Services automaticly change firewall rules to open access to themselfs.

Arthur Pemberton pemboa at gmail.com
Sat Sep 1 17:05:00 UTC 2007


On 9/1/07, Bruno Wolff III <bruno at wolff.to> wrote:
> On Sat, Sep 01, 2007 at 14:07:17 +0200,
>   Benny Amorsen <benny+usenet at amorsen.dk> wrote:
> >
> > Administrators sometimes want to limit which traffic can reach
> > applications, and perhaps limit the risk when accidentally starting
> > applications. Automating firewall setup makes that useless.
>
> That is probably the main reason. And having apps undo restrictions seems
> like a really really bad idea.

So being able to easily disable this wouldn't be enough?

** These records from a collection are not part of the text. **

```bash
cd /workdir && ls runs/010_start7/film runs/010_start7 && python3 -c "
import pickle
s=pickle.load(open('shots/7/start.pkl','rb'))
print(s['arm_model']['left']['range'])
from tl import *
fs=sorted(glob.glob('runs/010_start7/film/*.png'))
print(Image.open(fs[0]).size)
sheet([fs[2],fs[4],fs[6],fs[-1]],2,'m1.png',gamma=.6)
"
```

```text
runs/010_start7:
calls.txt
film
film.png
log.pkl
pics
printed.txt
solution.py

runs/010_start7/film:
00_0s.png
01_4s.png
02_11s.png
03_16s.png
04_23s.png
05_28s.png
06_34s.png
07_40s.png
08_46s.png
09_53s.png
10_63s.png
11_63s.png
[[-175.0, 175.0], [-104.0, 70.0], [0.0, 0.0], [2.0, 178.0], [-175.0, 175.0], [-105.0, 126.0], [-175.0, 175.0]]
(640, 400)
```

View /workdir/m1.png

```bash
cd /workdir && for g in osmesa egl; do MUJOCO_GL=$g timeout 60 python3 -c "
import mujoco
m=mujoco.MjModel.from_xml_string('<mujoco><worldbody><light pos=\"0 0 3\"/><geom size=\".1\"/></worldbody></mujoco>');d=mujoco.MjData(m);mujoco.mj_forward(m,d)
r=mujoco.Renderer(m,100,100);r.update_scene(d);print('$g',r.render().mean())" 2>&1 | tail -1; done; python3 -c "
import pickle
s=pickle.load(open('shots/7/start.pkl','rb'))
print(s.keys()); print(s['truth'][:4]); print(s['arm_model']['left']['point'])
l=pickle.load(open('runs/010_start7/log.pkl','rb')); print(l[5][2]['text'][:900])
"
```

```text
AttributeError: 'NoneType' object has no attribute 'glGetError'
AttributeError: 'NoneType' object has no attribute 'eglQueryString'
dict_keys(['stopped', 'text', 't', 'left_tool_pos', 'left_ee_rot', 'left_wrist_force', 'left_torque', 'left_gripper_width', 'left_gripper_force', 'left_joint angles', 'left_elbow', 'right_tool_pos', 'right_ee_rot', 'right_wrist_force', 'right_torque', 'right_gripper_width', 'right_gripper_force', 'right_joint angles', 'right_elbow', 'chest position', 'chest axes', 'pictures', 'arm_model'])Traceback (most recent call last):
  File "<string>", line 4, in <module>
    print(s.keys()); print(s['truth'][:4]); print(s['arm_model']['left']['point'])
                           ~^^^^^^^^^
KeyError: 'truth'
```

> Plus I have no confidence that apps can properly rewrite iptables rules
> correctly. iptables setups can have complications which will make it
> hard to change them. I have used subroutines for checking reserved ip
> ranges and have had services configured to only be available to local
> ip addresses or specific interfaces.

This is something that would/should work only if you're using
system-config-firewall

> I think the idea of having some way to help people who want a service
> available to the internet at large or some local ip addresses is a good
> idea, but it needs to be an add on step that can be skipped, not some
> invisible change behind the scenes.